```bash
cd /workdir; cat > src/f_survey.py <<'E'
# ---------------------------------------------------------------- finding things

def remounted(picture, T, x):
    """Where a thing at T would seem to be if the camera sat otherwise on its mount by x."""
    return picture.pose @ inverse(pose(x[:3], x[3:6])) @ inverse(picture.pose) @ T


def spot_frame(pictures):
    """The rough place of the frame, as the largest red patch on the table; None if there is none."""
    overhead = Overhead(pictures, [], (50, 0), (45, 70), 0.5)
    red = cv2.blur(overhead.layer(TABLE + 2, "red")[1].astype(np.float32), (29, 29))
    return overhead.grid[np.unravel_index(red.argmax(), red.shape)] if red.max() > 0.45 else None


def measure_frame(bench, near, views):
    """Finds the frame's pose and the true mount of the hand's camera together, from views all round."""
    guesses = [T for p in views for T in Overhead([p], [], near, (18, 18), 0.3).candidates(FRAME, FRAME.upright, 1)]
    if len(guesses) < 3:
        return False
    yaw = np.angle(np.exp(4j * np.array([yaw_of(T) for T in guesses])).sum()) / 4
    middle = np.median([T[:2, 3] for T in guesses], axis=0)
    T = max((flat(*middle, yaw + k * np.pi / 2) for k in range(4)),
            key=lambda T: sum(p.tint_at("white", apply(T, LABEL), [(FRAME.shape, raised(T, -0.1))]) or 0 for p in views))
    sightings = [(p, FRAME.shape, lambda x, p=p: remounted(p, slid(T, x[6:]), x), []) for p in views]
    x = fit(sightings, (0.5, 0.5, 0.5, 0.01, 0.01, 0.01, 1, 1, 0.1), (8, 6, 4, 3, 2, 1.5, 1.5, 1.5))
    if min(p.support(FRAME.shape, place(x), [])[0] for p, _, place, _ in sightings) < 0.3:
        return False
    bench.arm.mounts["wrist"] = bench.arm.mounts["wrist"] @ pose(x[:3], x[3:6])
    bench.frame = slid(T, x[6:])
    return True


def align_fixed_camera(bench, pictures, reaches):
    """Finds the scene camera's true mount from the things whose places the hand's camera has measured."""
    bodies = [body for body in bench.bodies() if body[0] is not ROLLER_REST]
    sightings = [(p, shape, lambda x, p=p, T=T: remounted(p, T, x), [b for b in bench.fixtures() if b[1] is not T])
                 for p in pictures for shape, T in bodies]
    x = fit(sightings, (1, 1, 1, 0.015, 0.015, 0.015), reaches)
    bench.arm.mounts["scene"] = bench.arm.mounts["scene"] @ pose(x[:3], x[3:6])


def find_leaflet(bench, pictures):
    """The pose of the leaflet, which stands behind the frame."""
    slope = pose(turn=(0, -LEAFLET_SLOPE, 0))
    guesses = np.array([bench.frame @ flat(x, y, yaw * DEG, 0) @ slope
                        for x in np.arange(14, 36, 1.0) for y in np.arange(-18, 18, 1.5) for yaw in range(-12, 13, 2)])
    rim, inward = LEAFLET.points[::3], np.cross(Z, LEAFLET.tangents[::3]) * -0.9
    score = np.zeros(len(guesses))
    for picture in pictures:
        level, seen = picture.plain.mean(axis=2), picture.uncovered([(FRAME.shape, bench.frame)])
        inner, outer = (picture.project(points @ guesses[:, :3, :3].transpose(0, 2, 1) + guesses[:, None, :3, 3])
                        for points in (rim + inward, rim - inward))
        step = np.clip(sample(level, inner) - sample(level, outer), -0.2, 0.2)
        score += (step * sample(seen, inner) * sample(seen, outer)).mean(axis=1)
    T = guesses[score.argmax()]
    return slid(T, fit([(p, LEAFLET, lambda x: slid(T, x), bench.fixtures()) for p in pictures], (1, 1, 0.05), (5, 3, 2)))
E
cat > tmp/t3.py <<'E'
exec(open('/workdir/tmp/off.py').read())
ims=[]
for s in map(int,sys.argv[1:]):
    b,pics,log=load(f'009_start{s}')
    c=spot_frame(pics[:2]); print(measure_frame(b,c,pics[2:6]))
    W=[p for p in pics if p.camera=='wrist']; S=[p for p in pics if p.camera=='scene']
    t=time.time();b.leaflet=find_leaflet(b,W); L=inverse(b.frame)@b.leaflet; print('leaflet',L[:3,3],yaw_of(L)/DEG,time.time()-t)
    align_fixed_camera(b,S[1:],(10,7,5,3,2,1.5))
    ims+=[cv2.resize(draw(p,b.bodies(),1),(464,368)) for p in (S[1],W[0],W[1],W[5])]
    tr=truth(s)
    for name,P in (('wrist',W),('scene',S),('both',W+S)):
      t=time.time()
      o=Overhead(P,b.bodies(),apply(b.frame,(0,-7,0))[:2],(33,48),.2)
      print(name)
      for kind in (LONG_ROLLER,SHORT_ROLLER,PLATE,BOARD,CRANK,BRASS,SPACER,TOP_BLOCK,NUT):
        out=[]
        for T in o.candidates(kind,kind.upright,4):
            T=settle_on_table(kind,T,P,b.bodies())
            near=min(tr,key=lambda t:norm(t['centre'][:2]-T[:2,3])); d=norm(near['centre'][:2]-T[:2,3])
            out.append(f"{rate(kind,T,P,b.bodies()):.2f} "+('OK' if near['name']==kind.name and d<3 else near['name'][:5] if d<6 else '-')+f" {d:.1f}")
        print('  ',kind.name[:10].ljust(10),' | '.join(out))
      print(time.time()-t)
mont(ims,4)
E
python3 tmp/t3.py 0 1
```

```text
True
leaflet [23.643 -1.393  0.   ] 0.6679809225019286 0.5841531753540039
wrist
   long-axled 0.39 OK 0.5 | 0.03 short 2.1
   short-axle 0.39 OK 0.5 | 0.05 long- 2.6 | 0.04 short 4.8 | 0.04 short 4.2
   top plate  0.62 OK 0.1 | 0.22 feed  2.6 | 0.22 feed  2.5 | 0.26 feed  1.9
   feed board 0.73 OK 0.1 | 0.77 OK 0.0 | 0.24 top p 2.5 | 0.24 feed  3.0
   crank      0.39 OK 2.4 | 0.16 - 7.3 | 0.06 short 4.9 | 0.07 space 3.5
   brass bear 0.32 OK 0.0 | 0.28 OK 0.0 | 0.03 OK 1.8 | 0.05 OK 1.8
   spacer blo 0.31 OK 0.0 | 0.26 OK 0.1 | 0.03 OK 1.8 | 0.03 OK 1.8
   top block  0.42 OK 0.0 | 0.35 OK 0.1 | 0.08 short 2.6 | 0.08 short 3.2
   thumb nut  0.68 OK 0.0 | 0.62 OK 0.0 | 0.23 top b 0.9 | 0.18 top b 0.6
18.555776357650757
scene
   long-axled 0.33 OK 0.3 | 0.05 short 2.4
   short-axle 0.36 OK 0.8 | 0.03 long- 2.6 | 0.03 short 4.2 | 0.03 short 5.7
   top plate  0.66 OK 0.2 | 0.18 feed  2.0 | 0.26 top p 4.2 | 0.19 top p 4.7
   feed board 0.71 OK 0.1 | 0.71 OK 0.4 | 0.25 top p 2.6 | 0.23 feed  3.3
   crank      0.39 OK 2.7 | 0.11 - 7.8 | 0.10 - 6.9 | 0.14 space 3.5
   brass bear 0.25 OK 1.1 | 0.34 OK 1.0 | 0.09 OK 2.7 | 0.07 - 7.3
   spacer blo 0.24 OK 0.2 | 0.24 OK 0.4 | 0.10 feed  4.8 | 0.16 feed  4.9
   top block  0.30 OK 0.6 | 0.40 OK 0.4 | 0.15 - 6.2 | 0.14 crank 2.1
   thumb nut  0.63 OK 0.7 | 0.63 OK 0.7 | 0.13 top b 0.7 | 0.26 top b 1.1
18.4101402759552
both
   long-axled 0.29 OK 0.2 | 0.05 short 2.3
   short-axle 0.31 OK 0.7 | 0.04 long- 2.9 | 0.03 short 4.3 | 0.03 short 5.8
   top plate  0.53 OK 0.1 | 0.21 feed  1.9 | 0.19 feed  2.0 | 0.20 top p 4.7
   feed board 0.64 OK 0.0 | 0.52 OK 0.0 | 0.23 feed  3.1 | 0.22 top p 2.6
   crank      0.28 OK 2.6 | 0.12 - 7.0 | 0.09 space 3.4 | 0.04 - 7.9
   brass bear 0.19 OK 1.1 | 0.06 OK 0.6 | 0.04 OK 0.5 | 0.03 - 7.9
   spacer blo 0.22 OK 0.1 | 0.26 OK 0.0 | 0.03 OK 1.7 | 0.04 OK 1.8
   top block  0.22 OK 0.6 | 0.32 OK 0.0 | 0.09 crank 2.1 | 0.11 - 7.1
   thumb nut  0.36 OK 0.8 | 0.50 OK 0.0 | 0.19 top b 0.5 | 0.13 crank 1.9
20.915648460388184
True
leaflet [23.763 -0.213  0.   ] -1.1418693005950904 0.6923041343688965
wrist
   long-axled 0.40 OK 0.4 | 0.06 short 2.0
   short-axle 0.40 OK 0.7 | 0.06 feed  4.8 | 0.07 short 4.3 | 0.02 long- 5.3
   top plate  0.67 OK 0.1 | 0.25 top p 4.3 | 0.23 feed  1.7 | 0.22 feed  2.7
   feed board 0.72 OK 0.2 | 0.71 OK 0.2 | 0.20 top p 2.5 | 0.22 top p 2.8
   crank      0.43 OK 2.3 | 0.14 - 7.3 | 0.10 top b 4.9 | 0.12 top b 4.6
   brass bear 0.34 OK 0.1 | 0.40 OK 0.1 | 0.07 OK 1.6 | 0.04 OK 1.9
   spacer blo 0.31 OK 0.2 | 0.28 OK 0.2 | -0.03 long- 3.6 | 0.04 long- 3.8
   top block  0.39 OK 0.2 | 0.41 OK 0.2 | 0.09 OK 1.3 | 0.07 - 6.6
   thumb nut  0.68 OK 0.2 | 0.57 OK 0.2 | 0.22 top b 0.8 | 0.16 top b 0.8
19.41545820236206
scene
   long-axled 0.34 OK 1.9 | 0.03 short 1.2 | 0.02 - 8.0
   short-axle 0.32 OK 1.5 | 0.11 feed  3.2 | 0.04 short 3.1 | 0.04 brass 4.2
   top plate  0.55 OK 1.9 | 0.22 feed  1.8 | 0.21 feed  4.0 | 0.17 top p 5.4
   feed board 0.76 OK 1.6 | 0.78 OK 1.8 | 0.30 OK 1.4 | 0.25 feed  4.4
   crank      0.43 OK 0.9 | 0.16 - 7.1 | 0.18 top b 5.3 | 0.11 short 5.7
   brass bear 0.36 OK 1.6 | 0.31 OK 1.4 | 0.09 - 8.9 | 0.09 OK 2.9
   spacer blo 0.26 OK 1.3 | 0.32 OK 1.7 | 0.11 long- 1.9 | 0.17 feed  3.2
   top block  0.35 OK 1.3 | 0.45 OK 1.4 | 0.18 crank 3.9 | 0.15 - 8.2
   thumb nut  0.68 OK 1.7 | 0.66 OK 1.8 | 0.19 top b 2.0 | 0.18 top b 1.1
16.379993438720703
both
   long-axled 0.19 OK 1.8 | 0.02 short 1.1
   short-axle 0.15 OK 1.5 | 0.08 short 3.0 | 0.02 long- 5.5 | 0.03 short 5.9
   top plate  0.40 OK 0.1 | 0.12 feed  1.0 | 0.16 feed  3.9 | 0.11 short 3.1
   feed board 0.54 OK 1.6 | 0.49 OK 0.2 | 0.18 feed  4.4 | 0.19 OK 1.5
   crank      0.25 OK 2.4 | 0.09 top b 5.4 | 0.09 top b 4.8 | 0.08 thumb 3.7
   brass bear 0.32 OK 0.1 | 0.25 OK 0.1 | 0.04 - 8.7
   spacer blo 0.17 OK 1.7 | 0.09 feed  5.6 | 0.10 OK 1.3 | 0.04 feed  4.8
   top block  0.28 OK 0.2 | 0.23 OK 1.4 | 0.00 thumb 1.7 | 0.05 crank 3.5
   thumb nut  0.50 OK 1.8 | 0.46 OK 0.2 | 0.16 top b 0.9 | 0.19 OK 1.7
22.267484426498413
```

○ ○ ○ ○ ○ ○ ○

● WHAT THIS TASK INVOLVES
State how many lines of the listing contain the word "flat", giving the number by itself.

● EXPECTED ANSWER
2